A decoupled and structure-preserving direct discontinuous Galerkin method for the Keller-Segel Model

Abstract

In this work, we develop a novel numerical scheme to solve the classical Keller--Segel (KS) model which simultaneously preserves its intrinsic mathematical structure and achieves optimal accuracy. The model is reformulated into a gradient flow structure using the energy variational method, which reveals the inherent energy dissipative dynamics of the system. Based on this reformulation, we construct a structure-preserving discretization by semi-implicit method in time and the direct discontinuous Galerkin (DDG) method in space, resulting in a stable and high-order accurate approximation.

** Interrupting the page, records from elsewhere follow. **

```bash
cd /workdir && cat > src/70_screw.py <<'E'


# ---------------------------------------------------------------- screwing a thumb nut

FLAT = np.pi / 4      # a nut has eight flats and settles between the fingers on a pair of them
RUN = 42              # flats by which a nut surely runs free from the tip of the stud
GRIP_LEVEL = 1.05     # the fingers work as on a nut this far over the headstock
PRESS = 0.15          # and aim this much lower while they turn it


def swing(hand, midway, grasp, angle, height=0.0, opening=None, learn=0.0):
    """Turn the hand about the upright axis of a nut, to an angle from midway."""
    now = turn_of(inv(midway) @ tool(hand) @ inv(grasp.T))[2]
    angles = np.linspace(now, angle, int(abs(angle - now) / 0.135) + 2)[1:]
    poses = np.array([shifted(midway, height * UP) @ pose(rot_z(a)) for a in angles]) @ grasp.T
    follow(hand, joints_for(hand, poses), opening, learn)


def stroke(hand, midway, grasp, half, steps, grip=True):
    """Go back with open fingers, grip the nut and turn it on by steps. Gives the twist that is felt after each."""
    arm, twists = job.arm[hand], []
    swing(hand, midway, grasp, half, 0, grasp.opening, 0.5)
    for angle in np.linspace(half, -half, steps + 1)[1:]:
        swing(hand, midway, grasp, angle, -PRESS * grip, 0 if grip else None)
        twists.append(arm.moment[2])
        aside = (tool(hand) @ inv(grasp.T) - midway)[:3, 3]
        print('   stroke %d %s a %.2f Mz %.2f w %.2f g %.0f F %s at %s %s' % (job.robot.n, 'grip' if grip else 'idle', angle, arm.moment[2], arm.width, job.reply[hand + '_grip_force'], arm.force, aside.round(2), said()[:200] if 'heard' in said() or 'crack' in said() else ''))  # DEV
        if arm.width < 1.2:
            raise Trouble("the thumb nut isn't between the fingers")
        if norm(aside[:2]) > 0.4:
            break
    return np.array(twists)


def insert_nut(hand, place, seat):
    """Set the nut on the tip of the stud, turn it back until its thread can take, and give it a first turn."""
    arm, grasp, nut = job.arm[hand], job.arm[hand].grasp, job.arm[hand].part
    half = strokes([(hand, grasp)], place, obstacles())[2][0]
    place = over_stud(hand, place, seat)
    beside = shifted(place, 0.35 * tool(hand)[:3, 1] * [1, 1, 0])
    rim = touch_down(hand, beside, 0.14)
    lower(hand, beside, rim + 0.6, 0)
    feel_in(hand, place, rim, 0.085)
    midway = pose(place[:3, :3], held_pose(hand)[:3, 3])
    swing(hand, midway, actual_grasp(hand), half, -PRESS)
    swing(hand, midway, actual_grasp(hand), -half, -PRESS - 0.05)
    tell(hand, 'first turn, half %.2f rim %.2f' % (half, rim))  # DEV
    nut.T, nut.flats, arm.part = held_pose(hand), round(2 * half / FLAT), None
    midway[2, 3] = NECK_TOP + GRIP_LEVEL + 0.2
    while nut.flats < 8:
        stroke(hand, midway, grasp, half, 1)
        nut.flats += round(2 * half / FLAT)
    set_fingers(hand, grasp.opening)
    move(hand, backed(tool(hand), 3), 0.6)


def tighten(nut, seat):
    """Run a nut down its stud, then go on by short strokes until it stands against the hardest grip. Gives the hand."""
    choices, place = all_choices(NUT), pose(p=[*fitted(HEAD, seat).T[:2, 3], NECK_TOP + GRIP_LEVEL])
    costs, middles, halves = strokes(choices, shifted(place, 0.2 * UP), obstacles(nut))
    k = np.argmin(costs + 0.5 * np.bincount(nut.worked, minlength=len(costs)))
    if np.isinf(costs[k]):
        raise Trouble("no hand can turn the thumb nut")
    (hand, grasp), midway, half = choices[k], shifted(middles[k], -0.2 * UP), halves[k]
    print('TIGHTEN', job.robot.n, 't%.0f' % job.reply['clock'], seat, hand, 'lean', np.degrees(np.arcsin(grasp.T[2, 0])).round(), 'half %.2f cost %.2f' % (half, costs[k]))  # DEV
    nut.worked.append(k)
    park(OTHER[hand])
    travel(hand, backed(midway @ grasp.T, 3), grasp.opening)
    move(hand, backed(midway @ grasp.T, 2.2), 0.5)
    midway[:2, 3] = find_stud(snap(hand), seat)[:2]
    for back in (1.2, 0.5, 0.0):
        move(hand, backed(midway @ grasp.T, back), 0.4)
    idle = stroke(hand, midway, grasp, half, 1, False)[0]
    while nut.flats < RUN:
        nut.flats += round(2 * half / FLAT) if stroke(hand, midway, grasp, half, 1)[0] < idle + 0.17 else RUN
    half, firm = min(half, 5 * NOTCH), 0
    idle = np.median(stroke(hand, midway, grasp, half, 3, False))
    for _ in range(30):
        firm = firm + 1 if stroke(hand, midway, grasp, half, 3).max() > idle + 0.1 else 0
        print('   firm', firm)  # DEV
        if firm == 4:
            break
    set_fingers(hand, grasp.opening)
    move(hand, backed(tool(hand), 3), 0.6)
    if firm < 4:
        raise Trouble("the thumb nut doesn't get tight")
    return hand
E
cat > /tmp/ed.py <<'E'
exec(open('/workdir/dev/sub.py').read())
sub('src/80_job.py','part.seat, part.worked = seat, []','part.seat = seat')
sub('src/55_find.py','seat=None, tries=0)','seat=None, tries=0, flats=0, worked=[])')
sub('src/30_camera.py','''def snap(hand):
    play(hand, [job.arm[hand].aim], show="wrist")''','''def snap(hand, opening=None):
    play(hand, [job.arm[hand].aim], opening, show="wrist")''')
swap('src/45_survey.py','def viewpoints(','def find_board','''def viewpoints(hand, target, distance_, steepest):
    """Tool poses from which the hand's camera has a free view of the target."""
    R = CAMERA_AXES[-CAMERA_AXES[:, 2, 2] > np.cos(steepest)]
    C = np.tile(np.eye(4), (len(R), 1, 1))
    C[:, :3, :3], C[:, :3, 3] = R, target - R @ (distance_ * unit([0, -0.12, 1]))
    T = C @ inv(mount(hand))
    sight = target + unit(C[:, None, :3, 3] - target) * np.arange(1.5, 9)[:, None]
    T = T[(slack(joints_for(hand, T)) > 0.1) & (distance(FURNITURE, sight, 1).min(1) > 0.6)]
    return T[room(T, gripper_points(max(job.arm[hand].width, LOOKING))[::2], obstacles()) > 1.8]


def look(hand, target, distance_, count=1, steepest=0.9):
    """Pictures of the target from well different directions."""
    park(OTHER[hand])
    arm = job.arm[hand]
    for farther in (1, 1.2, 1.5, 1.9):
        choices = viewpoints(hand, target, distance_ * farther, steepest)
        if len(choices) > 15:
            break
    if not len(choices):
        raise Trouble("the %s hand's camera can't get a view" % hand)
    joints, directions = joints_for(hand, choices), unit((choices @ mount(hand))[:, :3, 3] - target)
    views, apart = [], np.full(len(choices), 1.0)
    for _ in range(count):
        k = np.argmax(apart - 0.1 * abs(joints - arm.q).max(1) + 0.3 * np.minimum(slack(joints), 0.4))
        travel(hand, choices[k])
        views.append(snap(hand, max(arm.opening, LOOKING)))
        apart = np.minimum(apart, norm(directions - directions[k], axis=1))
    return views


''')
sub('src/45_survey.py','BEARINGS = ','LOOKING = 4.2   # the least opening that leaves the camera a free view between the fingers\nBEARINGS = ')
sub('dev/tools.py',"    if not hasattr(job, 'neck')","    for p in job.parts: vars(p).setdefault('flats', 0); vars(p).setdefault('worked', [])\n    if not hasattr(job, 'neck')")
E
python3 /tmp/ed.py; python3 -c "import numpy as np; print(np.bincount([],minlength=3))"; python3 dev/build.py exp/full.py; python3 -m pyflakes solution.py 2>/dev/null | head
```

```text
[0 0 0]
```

The proposed scheme enjoys several desirable properties: (i) energy stability, ensuring discrete free energy dissipation; (ii) exact conservation of mass for the cell density; (iii) positivity preservation of the numerical cell density, enforced via a carefully designed limiter; and (iv) optimal convergence rate, with first-order accuracy in time and (k+1)-th order accuracy in space for polynomials of degree k. We provide rigorous theoretical analysis that substantiate these properties. In addition, extensive numerical experiments, including benchmark problems exhibiting pattern formation and near blow-up behavior, are conducted to validate the theoretical results and demonstrate the robustness, efficiency, and accuracy of the proposed method. The approach offers a flexible and reliable framework for structure-preserving numerical simulation of chemotaxis models and other gradient flow-type systems.